GOCE orbit analysis
Long-wavelength gravity field determination using the acceleration approach
- authored by
- O. Baur, T. Reubelt, M. Weigelt, M. Roth, N. Sneeuw
- Abstract
The restricted sensitivity of the Gravity field and steady-state Ocean Circulation Explorer (GOCE) gradiometer instrument requires satellite gravity gradiometry to be supplemented by orbit analysis in order to resolve long-wavelength features of the geopotential. For the hitherto published releases of the GOCE time-wise (TIM) and GOCE space-wise gravity field series - two of the official ESA products - the energy conservation method has been adopted to exploit GPS-based satellite-to-satellite tracking information. On the other hand, gravity field recovery from data collected by the CHAllenging Mini-satellite Payload (CHAMP) satellite showed the energy conservation principle to be a sub-optimal choice. For this reason, we propose to estimate the low-frequency part of the gravity field by the point-wise solution of Newton's equation of motion, also known as the acceleration approach. This approach balances the gravitational vector with satellite accelerations, and hence is characterized by (second-order) numerical differentiation of the kinematic orbit. In order to apply the method to GOCE, we present tailored processing strategies with regard to low-pass filtering, variance-covariance information handling, and robust parameter estimation.
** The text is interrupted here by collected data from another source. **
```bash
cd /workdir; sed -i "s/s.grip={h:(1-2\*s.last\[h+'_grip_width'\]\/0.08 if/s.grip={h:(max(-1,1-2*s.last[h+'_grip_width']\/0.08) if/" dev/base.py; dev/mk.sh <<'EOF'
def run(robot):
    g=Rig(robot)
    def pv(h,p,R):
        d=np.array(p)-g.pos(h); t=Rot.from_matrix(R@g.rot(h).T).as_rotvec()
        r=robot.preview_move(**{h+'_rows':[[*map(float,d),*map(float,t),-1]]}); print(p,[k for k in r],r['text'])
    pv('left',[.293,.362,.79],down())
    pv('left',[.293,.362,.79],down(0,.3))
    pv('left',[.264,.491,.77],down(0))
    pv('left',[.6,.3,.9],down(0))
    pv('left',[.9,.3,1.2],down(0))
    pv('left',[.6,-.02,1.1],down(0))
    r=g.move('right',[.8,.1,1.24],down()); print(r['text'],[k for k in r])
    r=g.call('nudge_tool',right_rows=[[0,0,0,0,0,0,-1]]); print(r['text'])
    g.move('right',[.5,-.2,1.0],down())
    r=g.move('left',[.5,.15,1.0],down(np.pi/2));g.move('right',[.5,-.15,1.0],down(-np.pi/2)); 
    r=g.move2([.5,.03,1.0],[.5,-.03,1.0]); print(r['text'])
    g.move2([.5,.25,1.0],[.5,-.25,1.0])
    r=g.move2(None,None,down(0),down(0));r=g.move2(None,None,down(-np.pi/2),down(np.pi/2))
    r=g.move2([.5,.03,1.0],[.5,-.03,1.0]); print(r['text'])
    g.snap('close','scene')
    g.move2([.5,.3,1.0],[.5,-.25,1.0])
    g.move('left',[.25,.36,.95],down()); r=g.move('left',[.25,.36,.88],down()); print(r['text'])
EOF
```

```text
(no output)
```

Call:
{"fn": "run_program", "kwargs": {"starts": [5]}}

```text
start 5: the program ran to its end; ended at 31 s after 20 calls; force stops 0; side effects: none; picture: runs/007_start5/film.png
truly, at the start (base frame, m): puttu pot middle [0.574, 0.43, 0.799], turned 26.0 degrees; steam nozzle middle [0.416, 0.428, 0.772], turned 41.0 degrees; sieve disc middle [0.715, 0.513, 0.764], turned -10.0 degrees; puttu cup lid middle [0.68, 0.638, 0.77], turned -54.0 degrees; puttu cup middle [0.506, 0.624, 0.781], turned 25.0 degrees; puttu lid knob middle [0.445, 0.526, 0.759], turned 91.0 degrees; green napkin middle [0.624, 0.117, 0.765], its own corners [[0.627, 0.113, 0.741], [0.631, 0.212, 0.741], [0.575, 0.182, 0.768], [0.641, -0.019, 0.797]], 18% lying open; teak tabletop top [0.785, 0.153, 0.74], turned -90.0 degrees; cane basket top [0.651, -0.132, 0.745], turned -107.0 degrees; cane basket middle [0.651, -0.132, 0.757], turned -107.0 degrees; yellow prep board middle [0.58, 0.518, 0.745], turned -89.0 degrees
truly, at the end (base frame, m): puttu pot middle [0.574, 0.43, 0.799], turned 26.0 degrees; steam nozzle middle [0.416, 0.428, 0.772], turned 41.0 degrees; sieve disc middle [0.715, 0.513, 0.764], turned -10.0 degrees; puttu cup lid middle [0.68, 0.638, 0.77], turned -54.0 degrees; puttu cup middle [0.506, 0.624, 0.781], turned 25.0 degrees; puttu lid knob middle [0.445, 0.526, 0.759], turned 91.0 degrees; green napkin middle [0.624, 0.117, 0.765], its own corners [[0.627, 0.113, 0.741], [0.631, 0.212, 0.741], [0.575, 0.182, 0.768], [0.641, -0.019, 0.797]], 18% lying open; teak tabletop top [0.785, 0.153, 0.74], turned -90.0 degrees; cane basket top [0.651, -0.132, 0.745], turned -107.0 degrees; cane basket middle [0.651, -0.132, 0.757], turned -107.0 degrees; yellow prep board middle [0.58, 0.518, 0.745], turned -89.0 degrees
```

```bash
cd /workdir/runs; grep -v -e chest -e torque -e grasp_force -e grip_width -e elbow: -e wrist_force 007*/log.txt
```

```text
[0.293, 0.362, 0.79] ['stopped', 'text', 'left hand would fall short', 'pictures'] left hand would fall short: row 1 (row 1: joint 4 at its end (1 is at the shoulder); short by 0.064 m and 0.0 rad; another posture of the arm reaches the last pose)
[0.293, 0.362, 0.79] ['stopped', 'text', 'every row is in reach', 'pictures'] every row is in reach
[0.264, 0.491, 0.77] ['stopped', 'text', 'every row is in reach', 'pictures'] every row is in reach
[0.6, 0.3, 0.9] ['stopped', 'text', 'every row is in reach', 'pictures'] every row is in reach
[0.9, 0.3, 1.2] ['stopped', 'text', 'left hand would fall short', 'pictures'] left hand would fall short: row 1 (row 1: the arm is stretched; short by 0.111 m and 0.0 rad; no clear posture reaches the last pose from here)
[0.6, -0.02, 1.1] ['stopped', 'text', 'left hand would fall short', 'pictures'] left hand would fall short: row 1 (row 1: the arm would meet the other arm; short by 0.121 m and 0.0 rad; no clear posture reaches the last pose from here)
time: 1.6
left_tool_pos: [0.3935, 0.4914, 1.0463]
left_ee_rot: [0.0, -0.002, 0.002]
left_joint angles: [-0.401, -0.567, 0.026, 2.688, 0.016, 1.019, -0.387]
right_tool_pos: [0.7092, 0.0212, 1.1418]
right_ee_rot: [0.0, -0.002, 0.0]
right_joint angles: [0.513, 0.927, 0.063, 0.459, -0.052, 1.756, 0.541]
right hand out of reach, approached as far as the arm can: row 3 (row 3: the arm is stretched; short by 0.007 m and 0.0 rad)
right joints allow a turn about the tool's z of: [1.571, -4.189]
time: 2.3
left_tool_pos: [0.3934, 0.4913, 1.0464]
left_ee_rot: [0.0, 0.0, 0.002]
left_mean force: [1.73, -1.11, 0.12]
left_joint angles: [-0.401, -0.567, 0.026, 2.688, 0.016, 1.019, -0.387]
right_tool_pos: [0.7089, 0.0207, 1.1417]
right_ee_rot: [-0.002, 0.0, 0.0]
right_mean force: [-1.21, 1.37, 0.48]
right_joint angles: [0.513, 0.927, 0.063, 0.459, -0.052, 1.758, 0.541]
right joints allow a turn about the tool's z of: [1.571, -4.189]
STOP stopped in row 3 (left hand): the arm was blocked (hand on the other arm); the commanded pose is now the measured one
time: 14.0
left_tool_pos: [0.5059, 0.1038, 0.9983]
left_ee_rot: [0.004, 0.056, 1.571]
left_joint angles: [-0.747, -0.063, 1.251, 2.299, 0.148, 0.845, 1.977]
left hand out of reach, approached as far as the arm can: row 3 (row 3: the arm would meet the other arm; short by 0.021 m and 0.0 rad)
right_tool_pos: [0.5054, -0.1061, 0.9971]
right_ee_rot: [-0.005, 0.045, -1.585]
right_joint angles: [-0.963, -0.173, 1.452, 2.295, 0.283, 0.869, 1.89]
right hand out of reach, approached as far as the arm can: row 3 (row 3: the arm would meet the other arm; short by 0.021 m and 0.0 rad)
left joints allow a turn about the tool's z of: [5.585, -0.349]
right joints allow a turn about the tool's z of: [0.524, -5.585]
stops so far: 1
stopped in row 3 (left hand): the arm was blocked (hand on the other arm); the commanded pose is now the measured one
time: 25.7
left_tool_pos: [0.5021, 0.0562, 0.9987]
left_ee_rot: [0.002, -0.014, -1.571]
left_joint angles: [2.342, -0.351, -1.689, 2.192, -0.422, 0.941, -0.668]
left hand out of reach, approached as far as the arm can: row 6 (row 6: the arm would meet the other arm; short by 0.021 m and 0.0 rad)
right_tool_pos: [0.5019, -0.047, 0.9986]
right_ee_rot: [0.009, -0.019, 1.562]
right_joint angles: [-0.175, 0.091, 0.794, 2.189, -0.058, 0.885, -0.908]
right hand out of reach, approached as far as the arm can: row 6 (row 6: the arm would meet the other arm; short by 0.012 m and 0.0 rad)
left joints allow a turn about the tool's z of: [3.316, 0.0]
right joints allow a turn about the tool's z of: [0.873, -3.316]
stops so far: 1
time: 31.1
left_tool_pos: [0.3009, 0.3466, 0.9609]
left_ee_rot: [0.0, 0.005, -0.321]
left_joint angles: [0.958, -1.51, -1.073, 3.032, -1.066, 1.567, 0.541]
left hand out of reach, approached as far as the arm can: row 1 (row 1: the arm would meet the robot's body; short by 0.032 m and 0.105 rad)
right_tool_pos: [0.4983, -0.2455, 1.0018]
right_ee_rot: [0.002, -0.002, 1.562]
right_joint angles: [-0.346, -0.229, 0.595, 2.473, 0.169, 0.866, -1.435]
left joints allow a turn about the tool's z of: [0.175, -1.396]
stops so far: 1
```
By comparison of our GIWF solutions (initials GI for "Geodätisches Institut" and IWF for "Institut für WeltraumForschung") and the GOCE-TIM estimates with a state-of-the-art gravity field solution derived from GRACE (Gravity Recovery And Climate Experiment), we conclude that the acceleration approach is better suited for GOCE-only gravity field determination as opposed to the energy conservation method.
- Organisation(s)
-
Institute of Geodesy
- External Organisation(s)
-
Austrian Academy of Sciences
University of Stuttgart
- Type
- Article
- Journal
- Advances in space research
- Volume
- 50
- Pages
- 385-396
- No. of pages
- 12
- ISSN
- 0273-1177
- Publication date
- 01.08.2012
- Publication status
- Published
- Peer reviewed
- Yes
- ASJC Scopus subject areas
- Aerospace Engineering, Astronomy and Astrophysics, Geophysics, Atmospheric Science, Space and Planetary Science, Earth and Planetary Sciences(all)
- Sustainable Development Goals
- SDG 7 - Affordable and Clean Energy, SDG 13 - Climate Action
- Electronic version(s)
-
https://doi.org/10.1016/j.asr.2012.04.022 (Access:
Unknown)
-
Details in the research portal "Research@Leibniz University"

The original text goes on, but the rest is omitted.